Música: OneRepublic ft Logic - Start Again


**

A primeira coisa que faço quando entro no prédio é pedir a Julius que ligue ao serralheiro para me trocar a fechadura da porta. Infelizmente, é de madrugada e terei de esperar até amanhã.

— Vou dormir num hotel. Quanto trocarem, liga-me.

― Mikael, sinto-me na obrigação de perguntar se está tudo bem.

Sorrio-lhe. ― Está tudo ótimo. Mas a Victoria está proibida de subir para a minha casa.

― As coisas entre vocês...

― Acabaram, Julius.

Ele assente e eu volto a sair do prédio.

É um sentimento de solidão que não desejo a ninguém. Sair à rua e não saber para onde ir, a quem ligar... É tão estúpido sujeitar-me a isto, quando tenho a minha casa à minha espera.

Sei que Victoria não se iria humilhar e aparecer aqui, mas prefiro jogar pelo seguro e ser a única pessoa a ter acesso à minha casa.

Ao fundo da rua entro numa gelataria. Nunca tinha percebido a sua existência, apesar de bem evidenciada com uma fachada colorida e paredes em vidro.

Entro em silêncio e caminho para o fundo, deslizando o meu corpo no banco de canto.

― Boa noite, meu querido. Já sabe o que vai querer?

Olho para a mulher mais velha que me olha com uma expressão serena, mas feliz.

― Não. Desculpe, não olhei o menu.

― É a primeira vez que aqui vem?

― É.

― Posso sugerir um batido de gelado de caramelo com banana e bolacha, ou prefere um batido de gelado de lima com hortelã e topping de chocolate? Doce, ou amargo?

Deixo escapar um sorriso.

― Doce. Para amargo já chega a minha vida.

O ligeiro sorriso que nunca tinha abandonado o seu rosto desvanece.

― Doce será.

Deixo a minha mente entrar naquele loop depressivo e só saio quando ela coloca um copo alto com o batido e uma palhinha verde.

― Obrigado.

― Mora aqui perto?

Balanço a cabeça afirmativamente.

― No cimo da rua.

― E nunca aqui veio?! ― Pergunta incrédula.

― A minha vida costuma ser muito corrida, passo a maior parte do dia no centro da cidade.

― Então, o que aconteceu hoje para que a sua vida nos tivesse colocado no seu caminho quase às duas da manhã?

— É assim tão tarde? — Pergunto perdido. — Vai fechar?

Ela sorri. — Não temos hora para fechar e está com cara de quem precisa dos nossos batidos.

Deixo escapar um sorriso e assinto.

Nunca tinha percebido como a comida nos conforta quando estamos perdidos. Talvez seja psicológico. Distrairmo-nos das preocupações durante os pequenos momentos em que nos deliciamos com algo saboroso. Mas a distração acaba e os pensamentos regressam.

— A conta, se faz favor. — Peço ao balcão.

— É por conta da casa.

— Não, insisto.

— Eu também. — Sorri.

Agradeço-lhe com um sorriso tímido e retiro-me.

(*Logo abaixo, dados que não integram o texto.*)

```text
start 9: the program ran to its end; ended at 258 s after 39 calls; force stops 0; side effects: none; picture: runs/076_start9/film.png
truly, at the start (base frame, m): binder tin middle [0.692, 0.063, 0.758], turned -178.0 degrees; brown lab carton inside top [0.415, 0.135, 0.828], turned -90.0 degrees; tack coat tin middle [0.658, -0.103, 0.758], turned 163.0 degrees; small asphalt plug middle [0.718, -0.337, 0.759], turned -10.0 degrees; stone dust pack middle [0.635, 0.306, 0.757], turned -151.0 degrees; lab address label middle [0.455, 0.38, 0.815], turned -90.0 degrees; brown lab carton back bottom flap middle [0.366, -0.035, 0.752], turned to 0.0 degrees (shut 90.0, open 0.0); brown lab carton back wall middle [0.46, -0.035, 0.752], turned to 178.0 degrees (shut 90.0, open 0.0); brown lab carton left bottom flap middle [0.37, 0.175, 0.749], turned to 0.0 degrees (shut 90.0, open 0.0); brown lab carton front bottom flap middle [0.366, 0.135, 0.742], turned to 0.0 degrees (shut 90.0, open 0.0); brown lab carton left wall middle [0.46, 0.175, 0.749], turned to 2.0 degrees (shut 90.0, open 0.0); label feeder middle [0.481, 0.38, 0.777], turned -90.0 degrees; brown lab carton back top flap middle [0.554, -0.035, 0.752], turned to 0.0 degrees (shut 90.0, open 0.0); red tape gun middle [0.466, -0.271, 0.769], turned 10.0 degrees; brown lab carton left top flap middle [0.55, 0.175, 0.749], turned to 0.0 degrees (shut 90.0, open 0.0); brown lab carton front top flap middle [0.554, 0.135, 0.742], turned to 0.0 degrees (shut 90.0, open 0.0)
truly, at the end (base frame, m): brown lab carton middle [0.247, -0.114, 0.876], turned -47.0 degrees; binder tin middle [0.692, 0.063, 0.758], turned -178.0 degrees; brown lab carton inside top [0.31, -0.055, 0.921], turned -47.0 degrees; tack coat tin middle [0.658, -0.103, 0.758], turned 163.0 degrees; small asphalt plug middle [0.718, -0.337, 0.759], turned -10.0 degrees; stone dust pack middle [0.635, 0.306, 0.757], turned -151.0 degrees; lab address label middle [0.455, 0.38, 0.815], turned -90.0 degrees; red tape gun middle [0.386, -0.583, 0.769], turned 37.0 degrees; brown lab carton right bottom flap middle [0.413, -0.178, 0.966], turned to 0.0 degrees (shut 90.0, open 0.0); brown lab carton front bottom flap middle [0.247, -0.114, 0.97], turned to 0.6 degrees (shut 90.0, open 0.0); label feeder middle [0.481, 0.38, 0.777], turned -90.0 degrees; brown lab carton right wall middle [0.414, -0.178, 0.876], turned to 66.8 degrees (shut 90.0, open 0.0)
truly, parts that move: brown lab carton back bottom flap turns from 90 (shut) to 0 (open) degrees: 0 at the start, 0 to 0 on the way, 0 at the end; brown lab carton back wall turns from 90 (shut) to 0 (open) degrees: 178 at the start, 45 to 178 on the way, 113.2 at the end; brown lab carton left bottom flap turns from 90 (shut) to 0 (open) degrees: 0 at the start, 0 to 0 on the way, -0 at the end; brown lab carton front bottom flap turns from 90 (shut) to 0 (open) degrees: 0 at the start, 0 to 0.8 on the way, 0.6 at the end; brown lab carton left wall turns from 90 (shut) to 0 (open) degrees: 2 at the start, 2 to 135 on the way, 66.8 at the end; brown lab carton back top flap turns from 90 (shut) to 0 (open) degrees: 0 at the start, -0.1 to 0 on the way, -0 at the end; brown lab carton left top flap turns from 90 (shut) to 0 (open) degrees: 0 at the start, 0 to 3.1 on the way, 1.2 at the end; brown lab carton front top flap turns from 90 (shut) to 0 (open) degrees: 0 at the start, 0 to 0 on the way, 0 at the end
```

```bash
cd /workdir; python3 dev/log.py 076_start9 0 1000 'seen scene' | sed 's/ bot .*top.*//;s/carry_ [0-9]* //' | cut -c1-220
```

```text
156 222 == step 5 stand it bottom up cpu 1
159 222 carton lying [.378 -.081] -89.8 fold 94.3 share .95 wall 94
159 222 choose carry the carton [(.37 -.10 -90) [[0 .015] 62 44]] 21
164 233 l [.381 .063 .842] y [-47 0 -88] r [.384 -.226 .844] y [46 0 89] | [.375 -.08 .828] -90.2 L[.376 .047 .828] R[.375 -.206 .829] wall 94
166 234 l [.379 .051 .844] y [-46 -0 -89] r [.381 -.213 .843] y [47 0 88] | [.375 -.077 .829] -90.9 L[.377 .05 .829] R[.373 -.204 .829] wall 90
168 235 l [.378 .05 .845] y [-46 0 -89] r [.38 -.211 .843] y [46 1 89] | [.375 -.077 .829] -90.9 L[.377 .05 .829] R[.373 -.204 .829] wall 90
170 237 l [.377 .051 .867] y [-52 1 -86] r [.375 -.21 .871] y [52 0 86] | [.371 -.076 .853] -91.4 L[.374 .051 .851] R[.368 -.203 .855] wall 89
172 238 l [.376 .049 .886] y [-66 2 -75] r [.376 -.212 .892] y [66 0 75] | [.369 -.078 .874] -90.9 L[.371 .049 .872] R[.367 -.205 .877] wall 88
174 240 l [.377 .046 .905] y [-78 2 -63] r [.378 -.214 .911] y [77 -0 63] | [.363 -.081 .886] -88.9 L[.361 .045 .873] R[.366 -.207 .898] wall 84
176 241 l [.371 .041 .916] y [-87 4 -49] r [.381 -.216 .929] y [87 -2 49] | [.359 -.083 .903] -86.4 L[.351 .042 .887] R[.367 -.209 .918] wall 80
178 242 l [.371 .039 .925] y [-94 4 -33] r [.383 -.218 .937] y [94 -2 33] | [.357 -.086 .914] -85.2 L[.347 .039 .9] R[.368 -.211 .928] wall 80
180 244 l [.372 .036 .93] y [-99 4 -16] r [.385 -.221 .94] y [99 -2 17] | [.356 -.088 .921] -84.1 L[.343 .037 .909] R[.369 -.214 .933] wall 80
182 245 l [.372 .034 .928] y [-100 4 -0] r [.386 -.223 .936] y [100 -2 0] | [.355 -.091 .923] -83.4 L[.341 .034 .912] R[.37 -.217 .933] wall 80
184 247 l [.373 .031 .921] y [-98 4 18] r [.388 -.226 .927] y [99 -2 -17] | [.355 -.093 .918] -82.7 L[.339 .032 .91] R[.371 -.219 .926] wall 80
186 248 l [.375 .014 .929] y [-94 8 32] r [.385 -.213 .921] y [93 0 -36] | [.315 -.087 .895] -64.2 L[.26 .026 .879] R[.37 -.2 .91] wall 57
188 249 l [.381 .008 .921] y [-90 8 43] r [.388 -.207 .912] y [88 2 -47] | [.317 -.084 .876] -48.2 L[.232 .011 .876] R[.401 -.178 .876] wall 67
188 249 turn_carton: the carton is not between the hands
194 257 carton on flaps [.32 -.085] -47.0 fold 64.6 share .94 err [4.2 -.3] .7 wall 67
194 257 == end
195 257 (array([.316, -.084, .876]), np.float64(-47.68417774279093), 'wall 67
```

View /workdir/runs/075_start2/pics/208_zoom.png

Vivo numa cidade onde as relações se restringem a familiares e amigos. Encontrar estranhos que nos presenteiam com pequenos gestos é algo para nos marcar. Talvez o facto de estar na periferia ajude, mas, seja como for, acabei de me tornar um cliente regular. Talvez amanhã lhe traga uma pequena lembrança.

*

Passei a noite num hotel. Como qualquer hotel, o sentimento é o de estar fora de casa. Os lençóis não têm o cheiro do meu amaciador, o colchão não está marcado no lado em que sempre durmo. A casa de banho parece de um catálogo de vendas, sem produtos de higiene espalhados pelos cantos e toalhas usadas.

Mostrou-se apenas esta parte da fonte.